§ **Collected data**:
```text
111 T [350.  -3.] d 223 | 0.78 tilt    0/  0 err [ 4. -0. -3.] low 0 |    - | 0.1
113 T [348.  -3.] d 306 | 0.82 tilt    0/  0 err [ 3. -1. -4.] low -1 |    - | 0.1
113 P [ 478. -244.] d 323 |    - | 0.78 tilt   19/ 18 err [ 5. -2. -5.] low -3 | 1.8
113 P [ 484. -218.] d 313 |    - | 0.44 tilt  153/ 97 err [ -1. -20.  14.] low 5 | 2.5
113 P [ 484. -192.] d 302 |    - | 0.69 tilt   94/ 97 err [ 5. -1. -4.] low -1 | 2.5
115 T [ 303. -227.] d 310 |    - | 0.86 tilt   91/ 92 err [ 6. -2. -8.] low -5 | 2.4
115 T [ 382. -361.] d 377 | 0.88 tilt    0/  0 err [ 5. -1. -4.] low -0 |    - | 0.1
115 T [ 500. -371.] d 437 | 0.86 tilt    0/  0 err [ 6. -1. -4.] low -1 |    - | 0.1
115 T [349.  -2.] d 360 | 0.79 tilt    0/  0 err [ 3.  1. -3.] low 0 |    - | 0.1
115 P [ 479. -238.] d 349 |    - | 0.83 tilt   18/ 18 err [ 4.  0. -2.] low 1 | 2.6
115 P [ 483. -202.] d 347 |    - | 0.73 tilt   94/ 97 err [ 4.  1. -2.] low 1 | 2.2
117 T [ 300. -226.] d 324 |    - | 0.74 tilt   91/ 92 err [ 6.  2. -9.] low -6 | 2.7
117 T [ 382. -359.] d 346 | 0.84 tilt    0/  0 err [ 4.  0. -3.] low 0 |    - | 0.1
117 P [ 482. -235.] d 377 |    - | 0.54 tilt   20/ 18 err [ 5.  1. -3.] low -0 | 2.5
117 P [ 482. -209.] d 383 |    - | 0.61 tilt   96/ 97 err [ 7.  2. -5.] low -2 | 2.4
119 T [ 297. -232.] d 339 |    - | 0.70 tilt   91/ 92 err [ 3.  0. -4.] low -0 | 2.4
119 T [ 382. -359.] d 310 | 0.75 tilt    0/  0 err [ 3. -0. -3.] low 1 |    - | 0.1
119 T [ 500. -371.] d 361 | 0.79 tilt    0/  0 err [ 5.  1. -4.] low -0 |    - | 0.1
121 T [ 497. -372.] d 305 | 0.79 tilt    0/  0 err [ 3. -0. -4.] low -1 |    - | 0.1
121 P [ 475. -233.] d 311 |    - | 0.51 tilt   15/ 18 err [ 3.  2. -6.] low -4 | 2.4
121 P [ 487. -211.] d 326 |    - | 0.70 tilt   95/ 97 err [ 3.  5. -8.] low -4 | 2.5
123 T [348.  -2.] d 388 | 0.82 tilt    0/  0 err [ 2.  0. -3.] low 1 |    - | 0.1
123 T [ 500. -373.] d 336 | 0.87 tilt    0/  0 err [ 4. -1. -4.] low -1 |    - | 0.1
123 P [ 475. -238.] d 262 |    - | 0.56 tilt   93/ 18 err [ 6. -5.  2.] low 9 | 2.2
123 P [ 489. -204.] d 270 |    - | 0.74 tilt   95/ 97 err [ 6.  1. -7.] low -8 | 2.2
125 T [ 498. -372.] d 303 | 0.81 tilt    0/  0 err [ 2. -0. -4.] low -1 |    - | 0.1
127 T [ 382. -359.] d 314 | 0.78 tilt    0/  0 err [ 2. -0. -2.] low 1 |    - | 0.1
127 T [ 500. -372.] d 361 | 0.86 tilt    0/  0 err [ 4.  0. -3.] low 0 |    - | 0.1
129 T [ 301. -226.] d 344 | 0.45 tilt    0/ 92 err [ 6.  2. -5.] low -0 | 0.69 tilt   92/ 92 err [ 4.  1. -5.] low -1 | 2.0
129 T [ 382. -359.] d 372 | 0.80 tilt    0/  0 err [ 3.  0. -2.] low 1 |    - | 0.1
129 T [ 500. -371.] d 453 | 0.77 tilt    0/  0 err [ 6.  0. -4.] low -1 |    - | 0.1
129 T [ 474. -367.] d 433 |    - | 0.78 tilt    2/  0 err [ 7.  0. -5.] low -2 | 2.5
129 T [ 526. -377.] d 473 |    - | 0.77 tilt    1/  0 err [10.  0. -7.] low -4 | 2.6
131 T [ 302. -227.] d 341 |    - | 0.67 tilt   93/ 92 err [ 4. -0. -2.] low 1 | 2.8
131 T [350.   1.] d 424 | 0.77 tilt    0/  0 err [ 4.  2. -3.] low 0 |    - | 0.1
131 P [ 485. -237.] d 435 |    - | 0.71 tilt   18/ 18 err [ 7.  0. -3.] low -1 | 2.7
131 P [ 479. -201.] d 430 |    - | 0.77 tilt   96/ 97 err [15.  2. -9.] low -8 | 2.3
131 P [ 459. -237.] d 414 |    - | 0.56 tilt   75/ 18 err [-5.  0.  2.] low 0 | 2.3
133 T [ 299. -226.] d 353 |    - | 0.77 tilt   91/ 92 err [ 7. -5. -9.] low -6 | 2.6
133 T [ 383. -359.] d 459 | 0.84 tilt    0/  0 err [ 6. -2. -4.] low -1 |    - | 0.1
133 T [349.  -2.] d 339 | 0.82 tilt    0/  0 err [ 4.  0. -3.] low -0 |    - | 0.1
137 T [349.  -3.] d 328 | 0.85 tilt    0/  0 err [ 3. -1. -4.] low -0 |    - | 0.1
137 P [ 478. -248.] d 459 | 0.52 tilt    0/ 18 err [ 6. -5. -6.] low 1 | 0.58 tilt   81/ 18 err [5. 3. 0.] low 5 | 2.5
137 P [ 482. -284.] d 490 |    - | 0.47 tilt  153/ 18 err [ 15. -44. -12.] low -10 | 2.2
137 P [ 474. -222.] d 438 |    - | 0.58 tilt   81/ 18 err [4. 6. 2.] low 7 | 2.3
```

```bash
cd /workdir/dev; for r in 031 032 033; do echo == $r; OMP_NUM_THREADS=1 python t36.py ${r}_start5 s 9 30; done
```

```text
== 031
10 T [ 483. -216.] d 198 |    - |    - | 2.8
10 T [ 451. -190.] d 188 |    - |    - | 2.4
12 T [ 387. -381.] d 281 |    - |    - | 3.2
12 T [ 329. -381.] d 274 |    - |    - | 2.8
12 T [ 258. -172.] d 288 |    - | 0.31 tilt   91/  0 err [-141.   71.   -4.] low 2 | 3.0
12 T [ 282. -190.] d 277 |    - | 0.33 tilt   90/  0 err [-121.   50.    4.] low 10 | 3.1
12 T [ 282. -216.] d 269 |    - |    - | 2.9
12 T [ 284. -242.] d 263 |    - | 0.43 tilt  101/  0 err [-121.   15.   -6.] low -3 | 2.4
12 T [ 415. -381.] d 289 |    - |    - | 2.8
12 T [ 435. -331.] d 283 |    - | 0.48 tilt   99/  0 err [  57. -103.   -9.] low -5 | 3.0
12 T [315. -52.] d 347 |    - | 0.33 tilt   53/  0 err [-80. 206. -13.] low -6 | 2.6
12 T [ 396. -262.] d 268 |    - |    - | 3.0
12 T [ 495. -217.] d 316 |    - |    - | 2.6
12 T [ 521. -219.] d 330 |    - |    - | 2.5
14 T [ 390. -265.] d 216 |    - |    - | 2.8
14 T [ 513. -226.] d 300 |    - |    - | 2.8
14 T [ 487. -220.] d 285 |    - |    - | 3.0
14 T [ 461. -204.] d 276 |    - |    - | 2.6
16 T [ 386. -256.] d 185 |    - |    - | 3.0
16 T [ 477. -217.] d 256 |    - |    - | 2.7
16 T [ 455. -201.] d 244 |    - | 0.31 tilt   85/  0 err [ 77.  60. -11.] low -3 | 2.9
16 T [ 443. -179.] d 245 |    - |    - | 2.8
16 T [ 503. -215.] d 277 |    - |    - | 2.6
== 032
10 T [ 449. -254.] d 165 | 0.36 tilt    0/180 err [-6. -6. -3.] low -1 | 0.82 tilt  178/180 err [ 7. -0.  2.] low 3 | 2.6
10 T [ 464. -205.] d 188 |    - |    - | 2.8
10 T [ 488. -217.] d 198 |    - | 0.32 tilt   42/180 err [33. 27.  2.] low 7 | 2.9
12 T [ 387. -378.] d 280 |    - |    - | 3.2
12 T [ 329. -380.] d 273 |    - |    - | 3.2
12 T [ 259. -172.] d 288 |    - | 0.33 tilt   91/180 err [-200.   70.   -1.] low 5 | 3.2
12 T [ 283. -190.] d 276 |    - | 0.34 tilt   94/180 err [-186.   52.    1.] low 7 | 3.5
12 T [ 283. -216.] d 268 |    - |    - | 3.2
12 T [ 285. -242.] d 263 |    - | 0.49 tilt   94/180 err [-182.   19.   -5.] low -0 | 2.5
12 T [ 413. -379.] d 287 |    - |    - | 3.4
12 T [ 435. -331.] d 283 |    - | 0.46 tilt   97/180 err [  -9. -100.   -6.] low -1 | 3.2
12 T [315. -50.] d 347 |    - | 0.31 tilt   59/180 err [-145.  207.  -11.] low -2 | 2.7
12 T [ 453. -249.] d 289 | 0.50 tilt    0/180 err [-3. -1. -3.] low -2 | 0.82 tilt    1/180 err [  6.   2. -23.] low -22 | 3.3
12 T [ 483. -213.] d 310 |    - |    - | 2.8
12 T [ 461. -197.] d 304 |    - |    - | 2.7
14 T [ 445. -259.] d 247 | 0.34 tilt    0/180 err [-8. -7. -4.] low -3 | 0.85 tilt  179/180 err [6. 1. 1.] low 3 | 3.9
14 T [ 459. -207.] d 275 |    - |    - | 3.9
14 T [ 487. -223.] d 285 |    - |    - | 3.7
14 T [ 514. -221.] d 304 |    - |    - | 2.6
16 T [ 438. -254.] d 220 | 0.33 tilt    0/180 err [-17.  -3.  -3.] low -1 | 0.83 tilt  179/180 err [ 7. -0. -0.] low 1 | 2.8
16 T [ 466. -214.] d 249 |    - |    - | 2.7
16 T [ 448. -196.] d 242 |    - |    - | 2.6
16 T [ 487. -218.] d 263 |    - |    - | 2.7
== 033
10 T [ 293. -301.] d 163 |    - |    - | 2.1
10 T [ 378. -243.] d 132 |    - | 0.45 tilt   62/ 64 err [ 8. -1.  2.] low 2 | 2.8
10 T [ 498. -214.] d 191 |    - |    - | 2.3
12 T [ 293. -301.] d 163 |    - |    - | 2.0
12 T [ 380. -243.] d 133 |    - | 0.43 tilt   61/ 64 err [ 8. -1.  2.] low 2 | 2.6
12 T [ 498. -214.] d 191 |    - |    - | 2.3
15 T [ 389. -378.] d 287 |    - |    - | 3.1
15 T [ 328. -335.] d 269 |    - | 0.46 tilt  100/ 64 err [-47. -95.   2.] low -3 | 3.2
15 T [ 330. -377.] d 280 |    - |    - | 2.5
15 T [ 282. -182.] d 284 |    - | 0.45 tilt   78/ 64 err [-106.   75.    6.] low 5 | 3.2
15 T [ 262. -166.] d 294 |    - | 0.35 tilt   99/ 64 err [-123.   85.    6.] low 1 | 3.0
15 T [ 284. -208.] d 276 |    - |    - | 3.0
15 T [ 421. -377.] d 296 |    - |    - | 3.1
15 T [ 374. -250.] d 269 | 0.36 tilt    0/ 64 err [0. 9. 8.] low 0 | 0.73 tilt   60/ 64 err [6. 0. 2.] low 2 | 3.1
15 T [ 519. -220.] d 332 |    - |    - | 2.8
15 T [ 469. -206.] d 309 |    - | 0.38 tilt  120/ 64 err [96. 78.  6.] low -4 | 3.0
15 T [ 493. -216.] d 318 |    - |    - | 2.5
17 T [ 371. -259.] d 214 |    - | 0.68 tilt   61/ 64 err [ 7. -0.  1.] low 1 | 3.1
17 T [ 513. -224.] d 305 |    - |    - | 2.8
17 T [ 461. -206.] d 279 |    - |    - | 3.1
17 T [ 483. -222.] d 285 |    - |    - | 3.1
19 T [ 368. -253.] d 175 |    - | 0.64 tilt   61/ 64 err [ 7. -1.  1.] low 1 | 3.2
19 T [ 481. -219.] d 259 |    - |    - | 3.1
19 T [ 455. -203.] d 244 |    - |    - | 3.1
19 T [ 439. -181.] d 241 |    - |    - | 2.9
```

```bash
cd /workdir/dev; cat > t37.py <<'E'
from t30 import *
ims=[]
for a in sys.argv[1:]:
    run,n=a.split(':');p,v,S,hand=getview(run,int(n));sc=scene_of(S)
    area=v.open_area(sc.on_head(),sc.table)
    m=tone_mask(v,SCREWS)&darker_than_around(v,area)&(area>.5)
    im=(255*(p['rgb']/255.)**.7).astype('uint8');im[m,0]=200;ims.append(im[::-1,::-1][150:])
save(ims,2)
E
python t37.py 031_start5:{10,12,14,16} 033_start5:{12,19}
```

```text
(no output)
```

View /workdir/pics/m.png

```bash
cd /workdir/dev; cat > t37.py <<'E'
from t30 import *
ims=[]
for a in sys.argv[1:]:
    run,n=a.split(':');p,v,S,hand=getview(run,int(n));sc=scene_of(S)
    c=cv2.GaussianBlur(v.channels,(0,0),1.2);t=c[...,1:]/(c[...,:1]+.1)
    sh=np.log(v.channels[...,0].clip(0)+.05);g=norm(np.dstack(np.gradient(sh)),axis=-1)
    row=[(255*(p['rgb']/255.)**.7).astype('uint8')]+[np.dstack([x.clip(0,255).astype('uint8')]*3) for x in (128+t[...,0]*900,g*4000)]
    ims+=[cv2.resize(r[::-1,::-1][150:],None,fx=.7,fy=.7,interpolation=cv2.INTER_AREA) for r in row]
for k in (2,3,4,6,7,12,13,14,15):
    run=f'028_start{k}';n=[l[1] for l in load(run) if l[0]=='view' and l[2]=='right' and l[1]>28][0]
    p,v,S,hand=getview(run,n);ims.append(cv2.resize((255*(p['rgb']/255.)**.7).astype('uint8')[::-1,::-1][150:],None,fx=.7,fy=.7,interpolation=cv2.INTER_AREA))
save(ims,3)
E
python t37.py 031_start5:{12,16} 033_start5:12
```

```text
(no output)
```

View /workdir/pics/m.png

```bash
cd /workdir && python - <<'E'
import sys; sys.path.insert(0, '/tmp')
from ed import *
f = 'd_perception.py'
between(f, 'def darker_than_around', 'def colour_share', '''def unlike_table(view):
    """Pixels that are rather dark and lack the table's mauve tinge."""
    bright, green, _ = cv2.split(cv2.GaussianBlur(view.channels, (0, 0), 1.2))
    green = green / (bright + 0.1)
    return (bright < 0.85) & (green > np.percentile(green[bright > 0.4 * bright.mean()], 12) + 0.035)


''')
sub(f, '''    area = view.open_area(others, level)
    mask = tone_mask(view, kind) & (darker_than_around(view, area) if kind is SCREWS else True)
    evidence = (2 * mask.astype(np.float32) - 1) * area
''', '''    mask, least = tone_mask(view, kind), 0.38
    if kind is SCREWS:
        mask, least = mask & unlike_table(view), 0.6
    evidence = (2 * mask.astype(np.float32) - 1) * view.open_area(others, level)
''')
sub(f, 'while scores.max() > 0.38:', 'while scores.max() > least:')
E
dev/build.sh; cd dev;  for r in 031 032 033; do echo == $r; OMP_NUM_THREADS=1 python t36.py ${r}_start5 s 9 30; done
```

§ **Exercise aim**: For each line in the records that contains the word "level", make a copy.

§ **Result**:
sub(f, '''    area = view.open_area(others, level)
    evidence = (2 * mask.astype(np.float32) - 1) * view.open_area(others, level)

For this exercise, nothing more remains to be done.